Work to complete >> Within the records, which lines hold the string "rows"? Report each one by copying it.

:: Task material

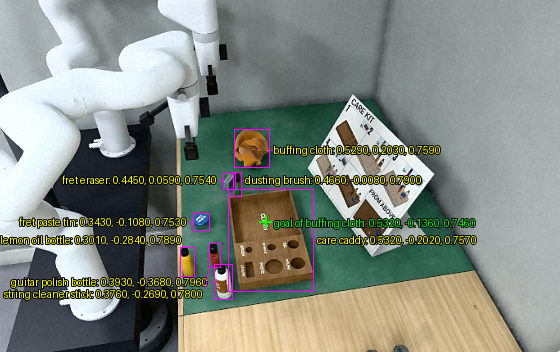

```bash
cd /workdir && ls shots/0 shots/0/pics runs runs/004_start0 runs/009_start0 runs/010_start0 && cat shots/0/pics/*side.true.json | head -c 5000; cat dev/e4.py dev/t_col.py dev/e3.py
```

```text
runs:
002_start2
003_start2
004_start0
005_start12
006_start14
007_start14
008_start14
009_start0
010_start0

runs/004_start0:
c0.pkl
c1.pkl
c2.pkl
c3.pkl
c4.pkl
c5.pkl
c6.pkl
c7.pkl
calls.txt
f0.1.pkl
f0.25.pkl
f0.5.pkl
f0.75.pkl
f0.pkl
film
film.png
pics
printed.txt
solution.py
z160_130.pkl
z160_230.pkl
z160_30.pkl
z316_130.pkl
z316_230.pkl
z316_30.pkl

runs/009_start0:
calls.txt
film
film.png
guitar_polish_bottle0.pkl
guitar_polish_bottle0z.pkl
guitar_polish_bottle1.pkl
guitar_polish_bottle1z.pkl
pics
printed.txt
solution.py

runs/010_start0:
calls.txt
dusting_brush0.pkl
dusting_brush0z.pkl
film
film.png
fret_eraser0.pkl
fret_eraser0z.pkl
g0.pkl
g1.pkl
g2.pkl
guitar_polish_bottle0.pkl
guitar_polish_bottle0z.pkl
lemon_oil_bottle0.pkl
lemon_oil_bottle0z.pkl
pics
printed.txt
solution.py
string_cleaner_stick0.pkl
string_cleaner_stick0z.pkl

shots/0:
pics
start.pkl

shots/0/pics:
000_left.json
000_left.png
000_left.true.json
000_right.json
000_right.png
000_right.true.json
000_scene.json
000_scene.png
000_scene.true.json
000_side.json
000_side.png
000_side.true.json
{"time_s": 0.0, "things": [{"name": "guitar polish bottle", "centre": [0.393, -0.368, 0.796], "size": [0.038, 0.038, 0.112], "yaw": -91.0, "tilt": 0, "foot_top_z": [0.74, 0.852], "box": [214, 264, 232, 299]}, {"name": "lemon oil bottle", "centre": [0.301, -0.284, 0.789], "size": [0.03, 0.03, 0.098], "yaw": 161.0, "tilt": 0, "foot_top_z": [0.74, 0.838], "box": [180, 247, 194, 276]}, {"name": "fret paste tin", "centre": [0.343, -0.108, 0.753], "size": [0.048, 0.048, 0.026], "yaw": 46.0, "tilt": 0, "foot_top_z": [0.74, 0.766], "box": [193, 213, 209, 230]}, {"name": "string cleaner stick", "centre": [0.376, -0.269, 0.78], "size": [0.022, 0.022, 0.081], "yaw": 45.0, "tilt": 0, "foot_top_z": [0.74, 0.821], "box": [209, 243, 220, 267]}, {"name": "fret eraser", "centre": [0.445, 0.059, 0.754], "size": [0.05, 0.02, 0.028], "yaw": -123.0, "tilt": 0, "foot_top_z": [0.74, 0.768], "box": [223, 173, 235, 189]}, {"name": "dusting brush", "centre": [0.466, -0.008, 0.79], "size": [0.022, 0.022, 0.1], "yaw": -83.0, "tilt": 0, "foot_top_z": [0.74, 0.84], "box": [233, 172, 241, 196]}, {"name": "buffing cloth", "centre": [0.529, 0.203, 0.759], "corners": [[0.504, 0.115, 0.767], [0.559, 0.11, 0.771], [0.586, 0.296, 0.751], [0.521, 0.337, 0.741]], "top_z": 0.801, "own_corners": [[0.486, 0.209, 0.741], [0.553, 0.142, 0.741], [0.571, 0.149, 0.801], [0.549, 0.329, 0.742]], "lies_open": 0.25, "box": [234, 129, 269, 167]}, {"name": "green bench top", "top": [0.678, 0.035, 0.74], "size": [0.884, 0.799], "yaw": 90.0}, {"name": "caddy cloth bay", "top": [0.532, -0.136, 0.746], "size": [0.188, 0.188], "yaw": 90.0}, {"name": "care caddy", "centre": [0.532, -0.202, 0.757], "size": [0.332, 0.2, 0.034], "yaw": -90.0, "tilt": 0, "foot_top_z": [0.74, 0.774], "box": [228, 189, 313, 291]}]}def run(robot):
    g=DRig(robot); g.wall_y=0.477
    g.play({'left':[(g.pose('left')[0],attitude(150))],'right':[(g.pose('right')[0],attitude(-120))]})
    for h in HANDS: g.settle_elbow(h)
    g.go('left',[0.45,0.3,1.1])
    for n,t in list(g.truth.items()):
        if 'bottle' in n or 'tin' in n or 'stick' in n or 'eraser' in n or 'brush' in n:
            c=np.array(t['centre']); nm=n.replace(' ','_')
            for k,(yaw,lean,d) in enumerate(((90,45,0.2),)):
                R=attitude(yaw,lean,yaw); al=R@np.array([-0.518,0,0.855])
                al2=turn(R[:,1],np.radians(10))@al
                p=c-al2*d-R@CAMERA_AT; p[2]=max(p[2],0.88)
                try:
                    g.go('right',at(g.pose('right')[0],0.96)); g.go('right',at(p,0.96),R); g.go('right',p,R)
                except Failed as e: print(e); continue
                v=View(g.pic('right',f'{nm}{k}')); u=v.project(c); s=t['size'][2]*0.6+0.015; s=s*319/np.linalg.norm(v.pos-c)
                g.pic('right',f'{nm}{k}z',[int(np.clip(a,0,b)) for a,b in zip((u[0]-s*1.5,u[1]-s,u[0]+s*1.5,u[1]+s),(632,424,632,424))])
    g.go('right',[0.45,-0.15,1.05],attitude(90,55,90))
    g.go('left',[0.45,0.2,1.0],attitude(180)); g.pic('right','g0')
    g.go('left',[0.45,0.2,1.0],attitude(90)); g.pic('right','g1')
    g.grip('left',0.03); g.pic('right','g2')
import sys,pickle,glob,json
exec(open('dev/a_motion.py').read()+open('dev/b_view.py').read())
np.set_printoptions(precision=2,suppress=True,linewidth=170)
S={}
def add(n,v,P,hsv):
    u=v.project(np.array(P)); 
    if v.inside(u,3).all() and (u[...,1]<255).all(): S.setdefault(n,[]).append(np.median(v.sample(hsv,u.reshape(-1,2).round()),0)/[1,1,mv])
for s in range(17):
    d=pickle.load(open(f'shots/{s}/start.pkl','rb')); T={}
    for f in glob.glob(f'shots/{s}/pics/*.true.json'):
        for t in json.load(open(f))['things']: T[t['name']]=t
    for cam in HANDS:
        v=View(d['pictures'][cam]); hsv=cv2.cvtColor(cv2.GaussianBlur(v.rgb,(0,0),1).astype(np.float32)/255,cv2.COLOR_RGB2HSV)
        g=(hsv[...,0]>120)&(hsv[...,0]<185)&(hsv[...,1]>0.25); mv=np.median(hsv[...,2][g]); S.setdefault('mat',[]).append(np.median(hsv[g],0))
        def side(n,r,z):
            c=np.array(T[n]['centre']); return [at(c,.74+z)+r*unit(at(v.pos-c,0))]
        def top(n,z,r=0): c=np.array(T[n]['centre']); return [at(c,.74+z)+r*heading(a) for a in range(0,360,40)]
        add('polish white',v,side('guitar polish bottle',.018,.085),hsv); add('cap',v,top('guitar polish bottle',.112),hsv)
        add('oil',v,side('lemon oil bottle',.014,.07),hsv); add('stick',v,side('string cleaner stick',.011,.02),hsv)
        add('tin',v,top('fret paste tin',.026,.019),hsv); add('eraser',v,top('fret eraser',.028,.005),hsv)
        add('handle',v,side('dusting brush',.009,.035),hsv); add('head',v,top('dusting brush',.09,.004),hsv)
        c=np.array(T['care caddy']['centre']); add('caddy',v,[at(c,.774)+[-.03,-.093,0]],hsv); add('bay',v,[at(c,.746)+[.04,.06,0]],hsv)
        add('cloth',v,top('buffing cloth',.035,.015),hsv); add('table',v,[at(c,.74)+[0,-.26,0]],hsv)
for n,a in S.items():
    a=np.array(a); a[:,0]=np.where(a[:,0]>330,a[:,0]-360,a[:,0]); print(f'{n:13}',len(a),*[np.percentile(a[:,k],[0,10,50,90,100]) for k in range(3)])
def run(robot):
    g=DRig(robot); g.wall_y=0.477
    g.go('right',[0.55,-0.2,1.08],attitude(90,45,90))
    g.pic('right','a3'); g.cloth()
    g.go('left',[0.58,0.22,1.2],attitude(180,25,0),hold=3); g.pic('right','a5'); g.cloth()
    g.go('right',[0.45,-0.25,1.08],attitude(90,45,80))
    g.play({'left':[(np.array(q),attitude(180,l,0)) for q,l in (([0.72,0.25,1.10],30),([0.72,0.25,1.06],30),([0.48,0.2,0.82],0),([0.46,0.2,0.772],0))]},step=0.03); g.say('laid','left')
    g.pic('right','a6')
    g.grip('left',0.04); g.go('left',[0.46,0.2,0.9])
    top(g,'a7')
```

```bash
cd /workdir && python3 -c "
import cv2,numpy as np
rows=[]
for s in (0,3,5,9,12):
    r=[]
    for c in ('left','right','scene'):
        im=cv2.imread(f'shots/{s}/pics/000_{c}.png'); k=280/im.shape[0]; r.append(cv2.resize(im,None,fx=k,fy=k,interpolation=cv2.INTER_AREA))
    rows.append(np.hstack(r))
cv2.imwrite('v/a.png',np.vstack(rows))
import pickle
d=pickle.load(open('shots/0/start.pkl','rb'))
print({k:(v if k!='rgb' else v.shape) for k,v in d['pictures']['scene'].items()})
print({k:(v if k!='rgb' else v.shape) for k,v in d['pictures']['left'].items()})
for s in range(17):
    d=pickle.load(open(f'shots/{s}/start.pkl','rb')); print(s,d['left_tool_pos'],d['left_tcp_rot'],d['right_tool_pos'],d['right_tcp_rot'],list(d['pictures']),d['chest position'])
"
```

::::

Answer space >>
rows=[]
    rows.append(np.hstack(r))
cv2.imwrite('v/a.png',np.vstack(rows))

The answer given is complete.